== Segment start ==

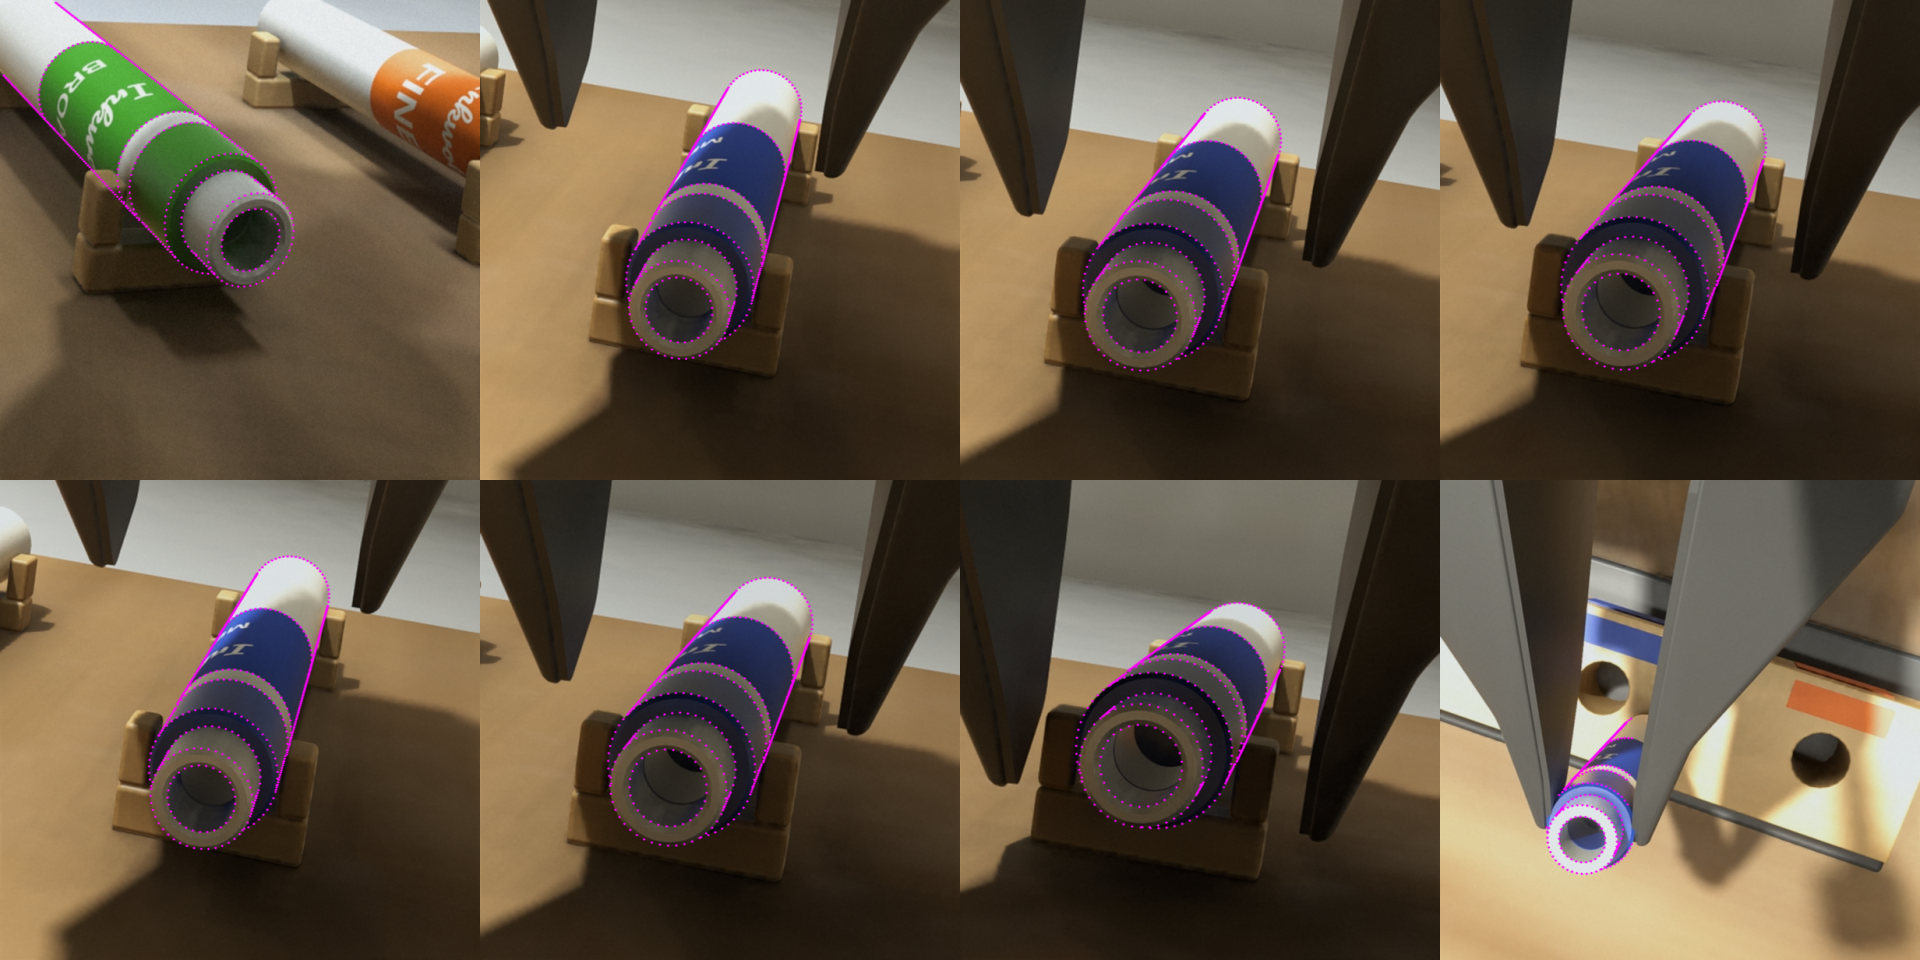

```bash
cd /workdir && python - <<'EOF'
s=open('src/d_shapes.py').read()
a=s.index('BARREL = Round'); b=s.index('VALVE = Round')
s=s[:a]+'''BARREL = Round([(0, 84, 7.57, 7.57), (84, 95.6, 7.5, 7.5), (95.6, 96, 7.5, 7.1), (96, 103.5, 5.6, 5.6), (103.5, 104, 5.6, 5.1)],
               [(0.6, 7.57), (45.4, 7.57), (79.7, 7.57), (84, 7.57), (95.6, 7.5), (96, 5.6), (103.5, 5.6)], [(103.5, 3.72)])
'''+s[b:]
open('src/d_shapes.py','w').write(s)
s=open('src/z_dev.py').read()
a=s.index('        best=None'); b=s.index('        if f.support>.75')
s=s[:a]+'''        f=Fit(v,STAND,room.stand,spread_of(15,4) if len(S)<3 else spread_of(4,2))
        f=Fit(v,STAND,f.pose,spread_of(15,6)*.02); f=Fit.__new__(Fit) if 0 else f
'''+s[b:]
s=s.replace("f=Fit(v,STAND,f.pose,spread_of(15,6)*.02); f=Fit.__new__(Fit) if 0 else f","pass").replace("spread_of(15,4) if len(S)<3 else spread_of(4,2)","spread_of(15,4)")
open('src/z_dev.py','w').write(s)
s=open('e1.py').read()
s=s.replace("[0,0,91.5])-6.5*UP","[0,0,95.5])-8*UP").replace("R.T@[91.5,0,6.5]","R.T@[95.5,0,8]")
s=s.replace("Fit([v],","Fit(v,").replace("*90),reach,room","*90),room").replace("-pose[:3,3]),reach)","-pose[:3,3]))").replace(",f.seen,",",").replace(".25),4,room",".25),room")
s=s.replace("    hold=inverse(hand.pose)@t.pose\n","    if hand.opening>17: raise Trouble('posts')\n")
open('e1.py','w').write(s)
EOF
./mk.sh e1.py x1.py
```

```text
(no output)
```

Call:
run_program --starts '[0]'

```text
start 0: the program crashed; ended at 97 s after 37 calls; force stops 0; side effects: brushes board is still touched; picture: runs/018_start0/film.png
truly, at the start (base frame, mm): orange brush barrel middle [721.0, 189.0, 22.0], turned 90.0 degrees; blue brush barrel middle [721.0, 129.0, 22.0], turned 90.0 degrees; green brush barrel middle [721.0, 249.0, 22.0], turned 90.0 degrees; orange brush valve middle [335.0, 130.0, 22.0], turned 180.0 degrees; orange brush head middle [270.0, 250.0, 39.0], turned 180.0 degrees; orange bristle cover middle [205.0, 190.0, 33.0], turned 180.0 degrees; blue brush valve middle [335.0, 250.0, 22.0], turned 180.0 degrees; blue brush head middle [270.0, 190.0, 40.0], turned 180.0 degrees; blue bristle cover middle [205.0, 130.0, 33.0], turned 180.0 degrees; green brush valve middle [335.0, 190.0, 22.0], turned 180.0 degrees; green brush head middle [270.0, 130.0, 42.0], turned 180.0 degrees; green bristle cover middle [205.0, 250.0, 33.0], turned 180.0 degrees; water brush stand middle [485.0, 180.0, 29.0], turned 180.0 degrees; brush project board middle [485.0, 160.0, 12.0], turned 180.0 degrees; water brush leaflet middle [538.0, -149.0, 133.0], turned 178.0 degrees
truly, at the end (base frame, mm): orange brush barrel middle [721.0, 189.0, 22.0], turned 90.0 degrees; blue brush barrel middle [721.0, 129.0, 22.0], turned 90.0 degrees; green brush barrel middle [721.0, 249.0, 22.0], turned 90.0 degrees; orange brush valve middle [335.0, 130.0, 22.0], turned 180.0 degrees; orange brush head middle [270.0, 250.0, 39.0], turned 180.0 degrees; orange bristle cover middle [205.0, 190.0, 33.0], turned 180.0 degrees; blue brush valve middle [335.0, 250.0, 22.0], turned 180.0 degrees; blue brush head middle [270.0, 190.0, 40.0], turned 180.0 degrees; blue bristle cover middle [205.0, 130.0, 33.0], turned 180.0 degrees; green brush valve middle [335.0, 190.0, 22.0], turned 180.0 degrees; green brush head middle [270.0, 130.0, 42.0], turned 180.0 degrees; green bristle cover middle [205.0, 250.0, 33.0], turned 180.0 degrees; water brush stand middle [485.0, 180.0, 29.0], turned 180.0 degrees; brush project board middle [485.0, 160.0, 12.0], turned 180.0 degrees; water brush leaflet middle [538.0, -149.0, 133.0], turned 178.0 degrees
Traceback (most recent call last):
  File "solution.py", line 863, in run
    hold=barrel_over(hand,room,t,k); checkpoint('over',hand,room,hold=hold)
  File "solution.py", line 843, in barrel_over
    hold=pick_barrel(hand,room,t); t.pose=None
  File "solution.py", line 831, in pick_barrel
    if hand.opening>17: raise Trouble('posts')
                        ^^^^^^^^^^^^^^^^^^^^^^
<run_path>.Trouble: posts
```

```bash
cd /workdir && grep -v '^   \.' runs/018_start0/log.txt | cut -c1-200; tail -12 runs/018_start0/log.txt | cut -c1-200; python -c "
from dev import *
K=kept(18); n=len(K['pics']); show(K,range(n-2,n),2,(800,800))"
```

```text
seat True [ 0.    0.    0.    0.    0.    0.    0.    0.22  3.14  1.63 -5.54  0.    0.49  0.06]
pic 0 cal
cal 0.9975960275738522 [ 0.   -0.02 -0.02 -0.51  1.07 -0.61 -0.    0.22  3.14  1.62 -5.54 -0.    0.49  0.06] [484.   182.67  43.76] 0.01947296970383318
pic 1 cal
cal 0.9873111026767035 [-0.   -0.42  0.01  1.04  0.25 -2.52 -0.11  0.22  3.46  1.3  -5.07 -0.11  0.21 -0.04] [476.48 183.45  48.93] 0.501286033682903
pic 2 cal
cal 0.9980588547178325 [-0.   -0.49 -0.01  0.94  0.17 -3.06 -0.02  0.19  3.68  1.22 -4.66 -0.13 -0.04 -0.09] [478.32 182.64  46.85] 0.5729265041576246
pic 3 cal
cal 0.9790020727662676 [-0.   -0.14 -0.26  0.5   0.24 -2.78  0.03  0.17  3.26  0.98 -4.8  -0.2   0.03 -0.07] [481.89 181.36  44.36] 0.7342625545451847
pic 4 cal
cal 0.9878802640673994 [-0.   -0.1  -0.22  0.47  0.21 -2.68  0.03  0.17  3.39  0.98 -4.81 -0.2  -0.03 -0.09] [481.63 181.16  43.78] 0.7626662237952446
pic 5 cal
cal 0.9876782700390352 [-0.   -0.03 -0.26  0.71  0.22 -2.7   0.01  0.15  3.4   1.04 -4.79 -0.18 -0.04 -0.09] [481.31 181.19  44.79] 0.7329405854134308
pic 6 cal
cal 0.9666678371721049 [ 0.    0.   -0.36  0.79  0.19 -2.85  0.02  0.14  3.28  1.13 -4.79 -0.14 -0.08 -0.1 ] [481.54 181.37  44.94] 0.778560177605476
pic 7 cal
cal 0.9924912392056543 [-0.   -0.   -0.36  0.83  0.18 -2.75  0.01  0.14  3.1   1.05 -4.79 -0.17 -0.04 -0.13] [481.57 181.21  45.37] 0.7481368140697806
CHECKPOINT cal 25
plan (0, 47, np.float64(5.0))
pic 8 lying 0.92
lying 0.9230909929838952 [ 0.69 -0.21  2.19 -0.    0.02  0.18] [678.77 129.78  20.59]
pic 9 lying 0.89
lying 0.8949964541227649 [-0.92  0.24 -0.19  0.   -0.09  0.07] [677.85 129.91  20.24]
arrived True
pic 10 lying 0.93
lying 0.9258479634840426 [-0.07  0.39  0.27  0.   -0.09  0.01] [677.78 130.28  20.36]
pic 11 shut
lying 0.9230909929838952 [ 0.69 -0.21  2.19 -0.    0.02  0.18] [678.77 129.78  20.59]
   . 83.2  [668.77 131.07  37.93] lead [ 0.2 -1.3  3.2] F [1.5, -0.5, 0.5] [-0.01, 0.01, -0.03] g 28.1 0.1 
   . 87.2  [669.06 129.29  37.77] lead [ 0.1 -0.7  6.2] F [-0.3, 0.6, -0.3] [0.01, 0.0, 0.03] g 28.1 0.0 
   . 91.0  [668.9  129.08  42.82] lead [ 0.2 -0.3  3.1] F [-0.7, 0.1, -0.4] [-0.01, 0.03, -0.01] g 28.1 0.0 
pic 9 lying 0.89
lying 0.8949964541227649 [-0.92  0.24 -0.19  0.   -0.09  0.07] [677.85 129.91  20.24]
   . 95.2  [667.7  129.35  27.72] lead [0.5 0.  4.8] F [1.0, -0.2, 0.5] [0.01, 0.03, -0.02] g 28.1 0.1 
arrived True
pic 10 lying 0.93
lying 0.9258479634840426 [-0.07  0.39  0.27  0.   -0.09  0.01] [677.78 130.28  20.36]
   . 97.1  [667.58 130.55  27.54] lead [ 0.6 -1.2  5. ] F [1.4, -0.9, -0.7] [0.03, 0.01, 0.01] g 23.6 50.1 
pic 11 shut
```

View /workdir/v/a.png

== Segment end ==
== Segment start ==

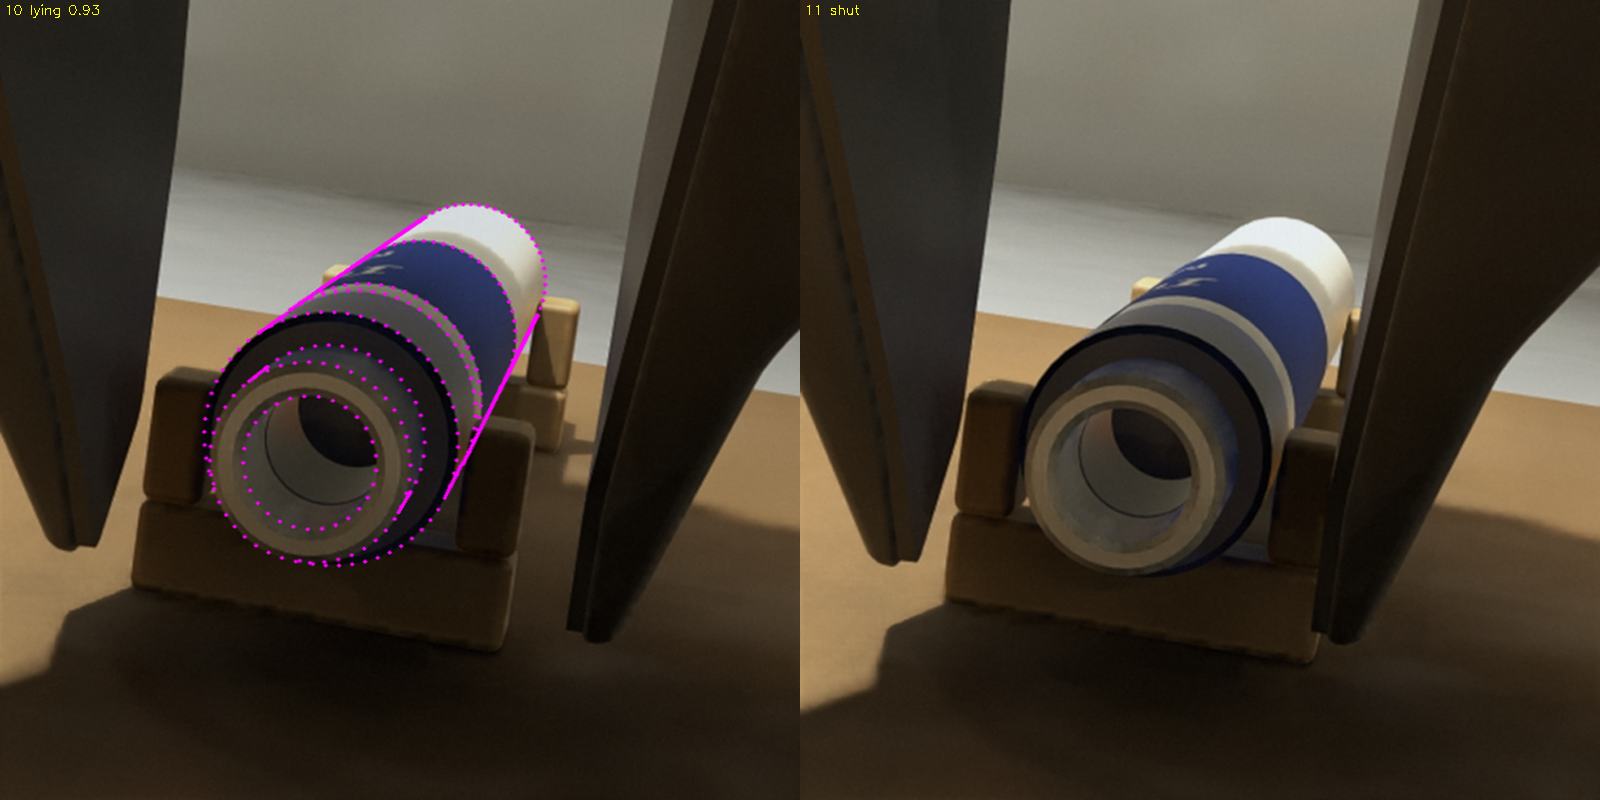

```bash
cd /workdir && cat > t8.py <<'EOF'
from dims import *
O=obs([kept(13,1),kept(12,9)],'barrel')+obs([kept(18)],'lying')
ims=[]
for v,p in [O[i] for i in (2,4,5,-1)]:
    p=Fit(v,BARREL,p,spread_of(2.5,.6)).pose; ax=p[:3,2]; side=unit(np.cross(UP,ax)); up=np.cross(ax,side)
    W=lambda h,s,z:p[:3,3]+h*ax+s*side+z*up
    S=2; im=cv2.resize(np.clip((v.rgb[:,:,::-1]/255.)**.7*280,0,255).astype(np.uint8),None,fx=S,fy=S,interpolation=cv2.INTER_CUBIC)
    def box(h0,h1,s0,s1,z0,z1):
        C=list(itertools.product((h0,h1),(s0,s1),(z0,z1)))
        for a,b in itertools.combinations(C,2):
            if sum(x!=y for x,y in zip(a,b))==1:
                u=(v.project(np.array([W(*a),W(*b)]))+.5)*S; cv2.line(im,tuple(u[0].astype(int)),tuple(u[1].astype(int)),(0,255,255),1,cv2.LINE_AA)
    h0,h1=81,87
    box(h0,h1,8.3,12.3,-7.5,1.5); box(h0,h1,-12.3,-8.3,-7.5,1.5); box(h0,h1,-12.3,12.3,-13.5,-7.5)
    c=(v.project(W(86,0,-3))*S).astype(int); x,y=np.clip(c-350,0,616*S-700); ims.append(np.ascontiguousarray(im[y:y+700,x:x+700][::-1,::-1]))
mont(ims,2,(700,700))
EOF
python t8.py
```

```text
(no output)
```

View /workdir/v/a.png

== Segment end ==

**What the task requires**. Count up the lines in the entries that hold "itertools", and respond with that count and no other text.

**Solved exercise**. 2